Purine starvation activates autophagy.A and B, WT and PFAS-KO HEK293T cells expressing the GFP-LC3-RFP reporter were cultured for 24 h in a medium containing dialyzed FBS supplemented with or without 100 μM (A) or indicated concentrations of (B) hypoxanthine. Data represent the mean ± SEM of three independent experiments (B). C and D, WT and PFAS-KO (with or without 100 μM hypoxanthine [Hx]) HEK293T cells were treated for 24 h with or without lysosomal protease inhibitors pepstatin A (PepA) and E64d in a medium containing dialyzed FBS (C). The band intensity of LC3-II in the presence of PepA/E64d was quantified and normalized to that of HSP90. Data represent the mean ± SEM of three independent experiments. Differences were statistically analyzed by one-way ANOVA and Tukey's multiple comparison test (D). E and F, WT and PFAS-KO (with or without 100 μM Hx) cells expressing the GFP-LC3-RFP reporter were cultured for 24 h in a medium containing dialyzed FBS (E). The number of GFP-LC3 puncta per cell was statistically analyzed by one-way ANOVA and Tukey's multiple comparison test (F). Data were collected from >50 cells each. G, PFAS-KO HEK293T cells expressing the GFP-LC3-RFP reporter were cultured for 24 h in a medium containing dialyzed FBS supplemented with the indicated concentrations of adenine, guanine, inosine, or inosine monophosphate (IMP). Data represent the mean ± SEM of three independent experiments. HSP90, heat shock protein 90 kDa. FBS, fetal bovine serum; HEK, human embryonic kidney; LC3, microtubule-associated protein 1 light chain 3; PFAS, phosphoribosylformylglycinamidine synthase; sgRNA, single guide RNA.

Aside from hypoxanthine, sufficient amounts (more than 30 μM) of exogenous inosine, inosine monophosphate, and adenine could completely cancel the autophagy activation, whereas the effect of guanine was limited (Fig. 4G). Together with our findings on purine synthesis pathways (Fig. 3A), the unavailability of hypoxanthine or adenine and their derivatives could mediate purine starvation-induced autophagy.

Purine starvation activates autophagy through the tuberous sclerosis complex-Ras homolog enriched in brain-mTORC1 signaling axis

Next, we investigated the mechanism of autophagy activation in purine-starved cells.
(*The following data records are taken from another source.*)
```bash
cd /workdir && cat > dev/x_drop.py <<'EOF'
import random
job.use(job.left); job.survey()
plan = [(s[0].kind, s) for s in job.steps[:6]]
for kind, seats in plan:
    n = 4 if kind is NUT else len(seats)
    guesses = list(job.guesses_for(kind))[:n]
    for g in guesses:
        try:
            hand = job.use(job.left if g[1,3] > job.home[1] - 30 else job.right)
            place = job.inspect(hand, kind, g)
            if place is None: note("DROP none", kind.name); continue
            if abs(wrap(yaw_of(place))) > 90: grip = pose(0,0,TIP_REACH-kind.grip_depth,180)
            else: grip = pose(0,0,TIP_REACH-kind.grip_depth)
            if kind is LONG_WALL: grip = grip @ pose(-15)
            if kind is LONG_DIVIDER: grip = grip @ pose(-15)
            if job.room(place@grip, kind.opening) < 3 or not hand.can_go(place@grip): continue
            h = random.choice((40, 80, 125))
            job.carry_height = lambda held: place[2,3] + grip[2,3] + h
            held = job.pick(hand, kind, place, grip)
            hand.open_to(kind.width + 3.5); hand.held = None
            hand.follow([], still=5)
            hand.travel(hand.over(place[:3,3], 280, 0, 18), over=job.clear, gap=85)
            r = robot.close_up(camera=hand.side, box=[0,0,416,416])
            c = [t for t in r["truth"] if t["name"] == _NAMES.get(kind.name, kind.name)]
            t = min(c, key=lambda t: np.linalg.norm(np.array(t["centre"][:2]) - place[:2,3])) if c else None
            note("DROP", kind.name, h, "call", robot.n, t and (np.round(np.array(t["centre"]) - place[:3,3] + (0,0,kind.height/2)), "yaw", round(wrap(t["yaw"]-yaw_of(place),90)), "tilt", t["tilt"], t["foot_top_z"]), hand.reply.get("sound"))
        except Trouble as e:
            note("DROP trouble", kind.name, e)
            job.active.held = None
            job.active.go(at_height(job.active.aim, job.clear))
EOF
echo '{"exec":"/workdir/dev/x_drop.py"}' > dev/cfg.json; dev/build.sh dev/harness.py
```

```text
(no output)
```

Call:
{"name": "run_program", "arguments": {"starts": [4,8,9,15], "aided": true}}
Recent studies have shown that depletion of intracellular purine bases via inhibition of purine synthesis pathways suppresses mTORC1 (43, 45). Therefore, we investigated whether the activation of autophagy is concomitant with the downregulation of mTORC1 in PFAS-depleted cells. Consistent with previous studies, mTORC1 activity was downregulated in PFAS-KO cells depleted of purines, as assessed from the phosphorylation status of its substrates p70 S6-kinase and eukaryotic translation initiation factor 4E-binding protein (Fig. 5A). mTORC1 activity was restored by hypoxanthine treatment or expression of PFAS–FLAG.

Figure 5.

Purine starvation activates autophagy through the TSC-RHEB-mTORC1 signaling axis.A, WT and PFAS-KO (with or without PFAS-FLAG) HEK293T cells were cultured for 24 h in a medium containing dialyzed FBS. PFAS-KO cells were also treated with 100 μM hypoxanthine. B, WT and TSC2-KO HEK293T cells were transfected with negative control siRNA (siCTL) or siRNA targeting PFAS and cultured for 24 h in a medium containing dialyzed FBS. C and D, WT and TSC2-KO HEK293T cells expressing the GFP-LC3-RFP reporter were transfected with negative siCTL or siRNA targeting PFAS and cultured for 24 h in a medium containing dialyzed FBS. The ratio of the autophagy-activated population was quantified (C). Data represent the mean ± SEM of three independent experiments. Differences were statistically analyzed by one-way ANOVA and Tukey's multiple comparison test (D). FBS, fetal bovine serum; HEK, human embryonic kidney; LC3, microtubule-associated protein 1 light chain 3; mTORC1, mammalian target of rapamycin complex 1; PFAS, phosphoribosylformylglycinamidine synthase; RHEB, Ras homolog enriched in brain; sgRNA, single guide RNA; TSC, tuberous sclerosis complex.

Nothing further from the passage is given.